Multilateralismus in Zeiten von COVID-19: die virtuelle Durchführung des HLPF 2020

Artikel, 23.07.2020

Vom 7. bis 16. Juli 2020 hat das High-Level Political Forum (HLPF) zur Überprüfung der Umsetzungsfortschritte der Agenda 2030 für nachhaltige Entwicklung in virtuellem Rahmen stattgefunden. Unter dem Titel «Accelerated action and transformative pathways: realizing the decade of action and delivery for sustainable development» sollten die zehn verbleibenden Jahre zur Umsetzung der 17 globalen Nachhaltigkeitsziele (Sustainable Development Goals, SDG) eingeläutet werden. 

Vor dem Hintergrund der COVID-19 Pandemie hat sich das HLPF jedoch schwerpunktmässig mit den Folgen dieser globalen Krise auf die Fort- und Rückschritte bei der Umsetzung der Agenda 2030 auseinandergesetzt.

Die Auswirkungen der COVID-19 Pandemie auf die SDGs 

Die COVID-19 Krise wird tiefgreifende Auswirkungen auf die Fortschritte zur Erreichung der gesteckten Ziele bis 2030 haben. Die Pandemie stellt weltweit nicht nur ein Risiko für die öffentliche Gesundheit dar. Sie droht auch, wichtige Errungenschaften der nachhaltigen Entwicklung rückgängig zu machen und die Lebensgrundlage Dutzender Millionen von Menschen aufgrund mangelnder Erwerbsmöglichkeiten und des Einbruchs der Weltwirtschaft zu gefährden.

Die 193 UNO-Mitgliedstaaten sowie eine Vielzahl von Akteuren aus der Zivilgesellschaft, der Wissenschaft und des Privatsektors haben vor diesem Hintergrund Möglichkeiten und Massnahmen erörtert, um die sozialen, ökonomischen und ökologischen Auswirkungen der Pandemie gemeinsam bewältigen zu können.

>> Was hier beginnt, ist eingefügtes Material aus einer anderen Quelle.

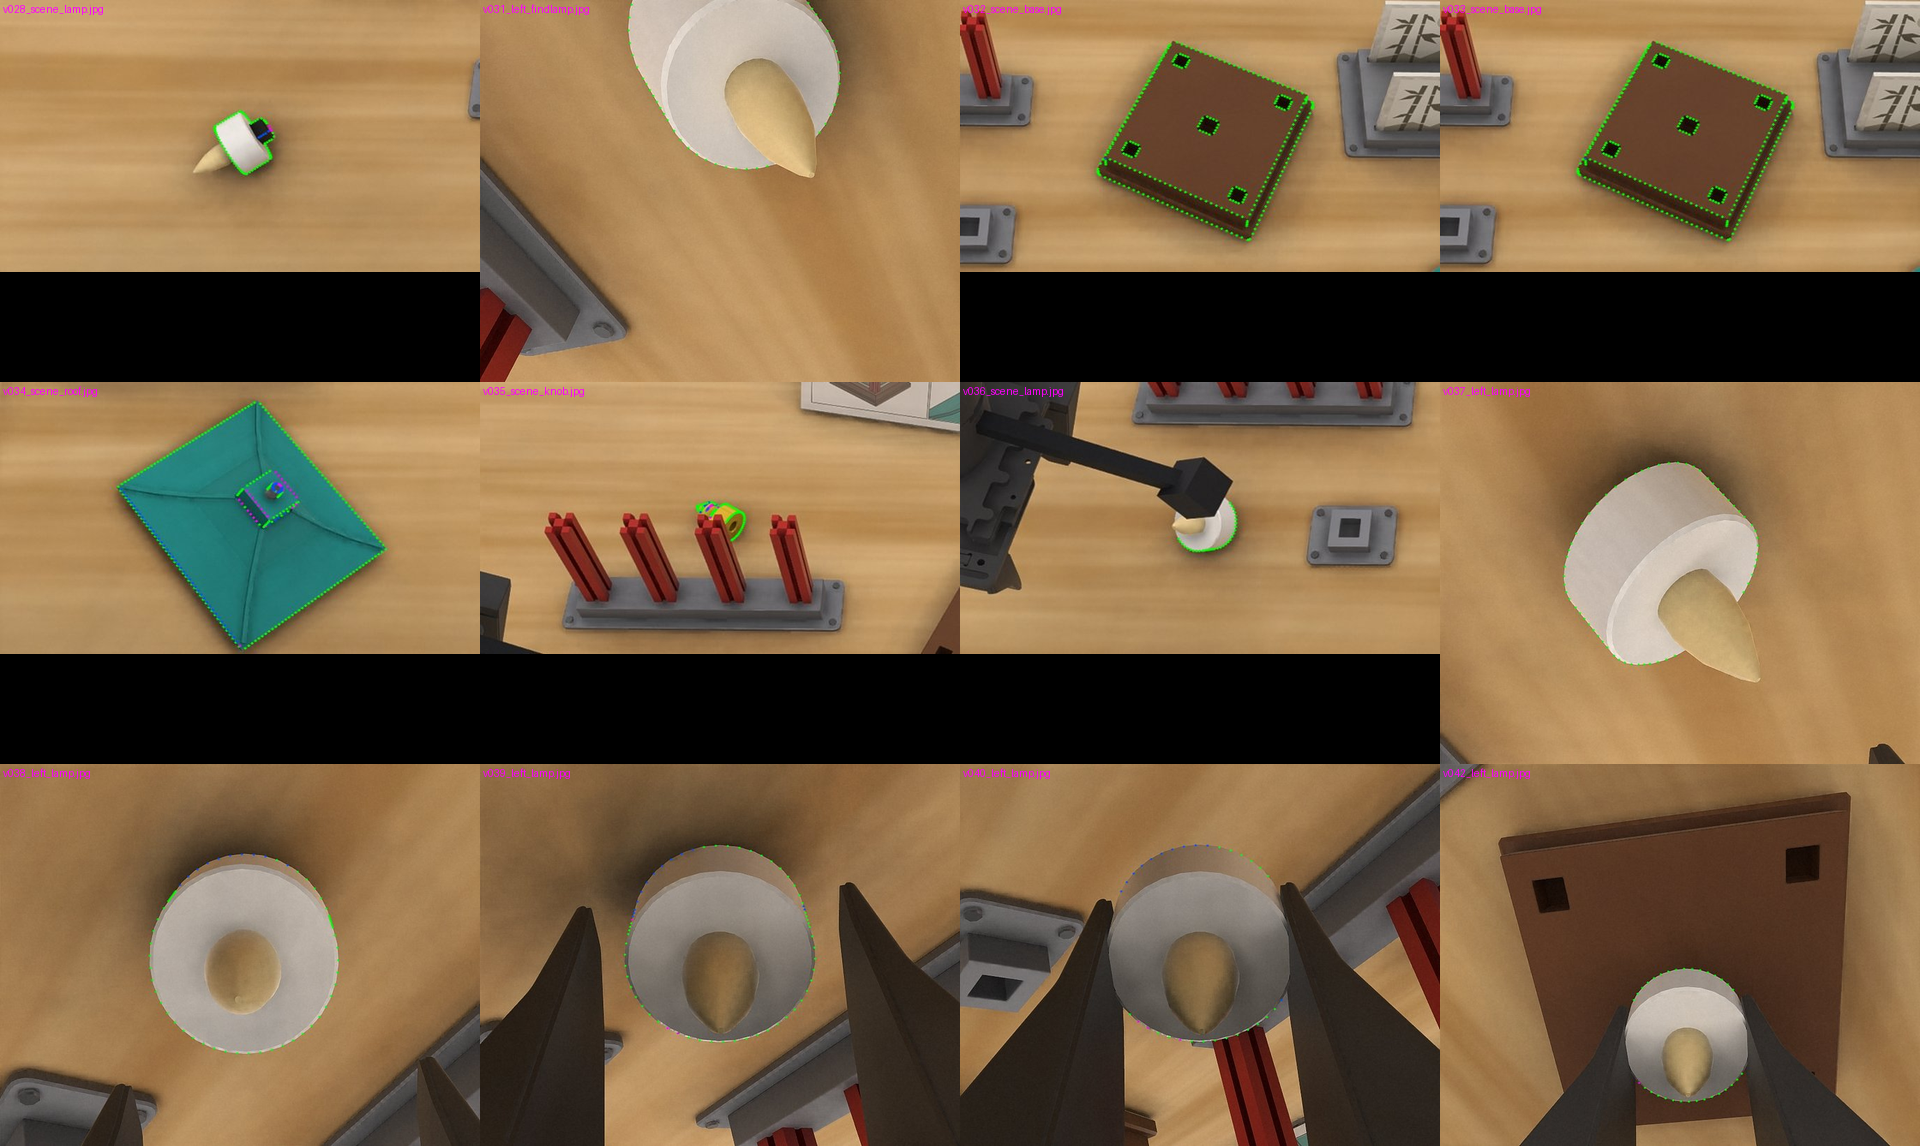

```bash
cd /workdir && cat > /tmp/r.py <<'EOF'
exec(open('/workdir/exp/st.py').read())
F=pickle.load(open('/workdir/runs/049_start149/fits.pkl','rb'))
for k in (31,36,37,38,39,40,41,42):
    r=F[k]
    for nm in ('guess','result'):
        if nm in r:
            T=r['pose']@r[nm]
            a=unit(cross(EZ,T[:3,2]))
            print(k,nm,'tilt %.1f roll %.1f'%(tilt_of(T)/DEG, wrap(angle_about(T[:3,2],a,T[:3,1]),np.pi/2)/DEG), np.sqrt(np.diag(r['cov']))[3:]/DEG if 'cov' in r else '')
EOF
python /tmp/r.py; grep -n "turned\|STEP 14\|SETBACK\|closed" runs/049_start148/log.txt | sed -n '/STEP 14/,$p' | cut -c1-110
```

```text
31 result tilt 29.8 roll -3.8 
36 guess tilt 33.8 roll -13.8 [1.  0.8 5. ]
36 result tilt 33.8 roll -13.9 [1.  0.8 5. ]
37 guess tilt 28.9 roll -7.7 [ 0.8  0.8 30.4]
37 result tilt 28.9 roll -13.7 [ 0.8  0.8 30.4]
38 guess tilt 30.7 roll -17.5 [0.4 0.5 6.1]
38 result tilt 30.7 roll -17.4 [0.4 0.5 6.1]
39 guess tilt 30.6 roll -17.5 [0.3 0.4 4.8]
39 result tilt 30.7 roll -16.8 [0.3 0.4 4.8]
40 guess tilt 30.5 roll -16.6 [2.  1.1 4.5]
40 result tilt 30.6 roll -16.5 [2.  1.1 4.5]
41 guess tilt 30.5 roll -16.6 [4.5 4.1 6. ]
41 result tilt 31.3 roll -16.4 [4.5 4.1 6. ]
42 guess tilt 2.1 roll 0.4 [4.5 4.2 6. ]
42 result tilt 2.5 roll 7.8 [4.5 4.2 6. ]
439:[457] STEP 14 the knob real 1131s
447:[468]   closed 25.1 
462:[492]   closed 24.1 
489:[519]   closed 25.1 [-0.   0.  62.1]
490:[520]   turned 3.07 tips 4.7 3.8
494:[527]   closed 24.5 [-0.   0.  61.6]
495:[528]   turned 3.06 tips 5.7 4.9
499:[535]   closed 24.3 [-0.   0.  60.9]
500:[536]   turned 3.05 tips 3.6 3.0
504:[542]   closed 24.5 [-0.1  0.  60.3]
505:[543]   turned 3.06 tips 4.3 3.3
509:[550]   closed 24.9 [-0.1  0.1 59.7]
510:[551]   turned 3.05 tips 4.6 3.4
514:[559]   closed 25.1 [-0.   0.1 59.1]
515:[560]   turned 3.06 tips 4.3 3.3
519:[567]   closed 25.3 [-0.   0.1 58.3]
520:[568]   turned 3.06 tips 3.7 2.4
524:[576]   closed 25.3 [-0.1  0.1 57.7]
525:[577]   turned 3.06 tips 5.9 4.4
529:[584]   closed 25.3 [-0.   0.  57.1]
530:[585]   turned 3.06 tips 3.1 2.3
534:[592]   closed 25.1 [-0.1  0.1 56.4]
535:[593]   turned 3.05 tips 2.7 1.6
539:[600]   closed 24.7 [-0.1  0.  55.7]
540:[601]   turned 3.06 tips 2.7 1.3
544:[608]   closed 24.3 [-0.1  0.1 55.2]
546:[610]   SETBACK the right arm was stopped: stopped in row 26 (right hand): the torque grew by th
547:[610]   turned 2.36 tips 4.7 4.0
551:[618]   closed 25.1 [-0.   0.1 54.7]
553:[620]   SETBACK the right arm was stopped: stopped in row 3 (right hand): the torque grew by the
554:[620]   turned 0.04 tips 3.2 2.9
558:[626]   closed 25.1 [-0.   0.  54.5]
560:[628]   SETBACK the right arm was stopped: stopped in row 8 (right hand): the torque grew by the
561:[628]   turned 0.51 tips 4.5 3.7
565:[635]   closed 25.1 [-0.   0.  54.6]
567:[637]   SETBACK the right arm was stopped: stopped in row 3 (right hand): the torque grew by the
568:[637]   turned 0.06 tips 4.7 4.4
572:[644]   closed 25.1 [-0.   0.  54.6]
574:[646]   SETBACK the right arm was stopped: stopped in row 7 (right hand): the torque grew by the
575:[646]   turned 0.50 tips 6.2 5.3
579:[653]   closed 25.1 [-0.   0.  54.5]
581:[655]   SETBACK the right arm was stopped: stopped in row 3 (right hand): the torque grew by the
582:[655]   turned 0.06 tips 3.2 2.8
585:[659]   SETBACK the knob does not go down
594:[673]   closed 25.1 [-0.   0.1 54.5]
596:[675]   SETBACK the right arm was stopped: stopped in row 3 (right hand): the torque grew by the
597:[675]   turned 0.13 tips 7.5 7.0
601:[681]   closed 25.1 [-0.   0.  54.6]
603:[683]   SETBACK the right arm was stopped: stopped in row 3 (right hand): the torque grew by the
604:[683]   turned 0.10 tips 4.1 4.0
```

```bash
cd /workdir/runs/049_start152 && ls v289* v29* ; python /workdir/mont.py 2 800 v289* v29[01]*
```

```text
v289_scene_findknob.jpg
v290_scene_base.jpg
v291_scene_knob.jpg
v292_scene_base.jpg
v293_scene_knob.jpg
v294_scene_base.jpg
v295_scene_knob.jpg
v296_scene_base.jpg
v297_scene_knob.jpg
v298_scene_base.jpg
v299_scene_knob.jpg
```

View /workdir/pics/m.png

Es hat sich ein breiter Konsens herausgebildet, dass die Agenda 2030 als Wegweiser für einen integrativen, widerstandsfähigen und nachhaltigen Wiederaufbau dienen sollte, der alle Mitglieder der Gesellschaft einschliesst und niemanden zurücklässt. Ebenso wurde die Bedeutung der internationalen Solidarität sowie einer multilateralen Antwort auf die Pandemie hervorgehoben.

Opportunitäten der virtuellen Teilnahme

Angesichts der bestehenden Reisebeschränkungen wurde die gesamte Veranstaltung virtuell durchgeführt. Dies hat insbesondere die UNO als Organisatorin vor Herausforderungen gestellt, da das HLPF mit mehreren hundert Teilnehmenden mit zu den grössten Treffen im UNO-Jahr in New York zählt. Die erschwerten Bedingungen haben aber auch Opportunitäten aufgezeigt: So konnte die Schweizer Delegation mit Wortmeldungen unter anderem der EDA Staatssekretärin Krystyna Marty Lang, SECO Staatsekretärin Marie-Gabrielle Ineichen-Fleisch, von Direktionsmitgliedern des Bundesamts für Landwirtschaft (BLW), der Direktion für Entwicklung und Zusammenarbeit (DEZA) und des Bundesamts für Sozialversicherungen (BSV) sowie der UNO-Botschafterin in New York und des Delegierten des Bundesrates für die Agenda 2030 eine hochrangige Teilnahme sicherstellen. Die Delegation war wie bereits in vergangenen Jahren aus Vertreterinnen und Vertretern verschiedener Bundesämter zusammengesetzt und hat auch Teile des Schweizer Aussennetzes miteingeschlossen.

Schweizer Side Event im Rahmen von «Road to Bern»

Gemeinsam mit der UN Statistics Division hat die Schweiz im Rahmen des HLPF einen virtuellen Side Event organisiert, der dem Thema «On the way to the UN World Data Forum – why gender data and accountability matter» gewidmet war. Der Fokus lag dabei unter anderem auf der Verbesserung der Datenlage im Bereich der Geschlechtergleichstellung und der Relevanz von Statistiken während der aktuellen COVID-19 Pandemie.

Der Anlass war Teil der «Road to Bern», einer Veranstaltungsreihe in Vorbereitung auf das UN World Data Forum, welches im Herbst 2021 in Bern stattfinden wird. Die Veranstaltung beinhaltete Wortmeldungen vom Direktor des Bundesamts für Statistik (BFS) sowie von Vertreterinnen und Vertretern von UN Women, UNFPA und dem Bern Network/Paris21.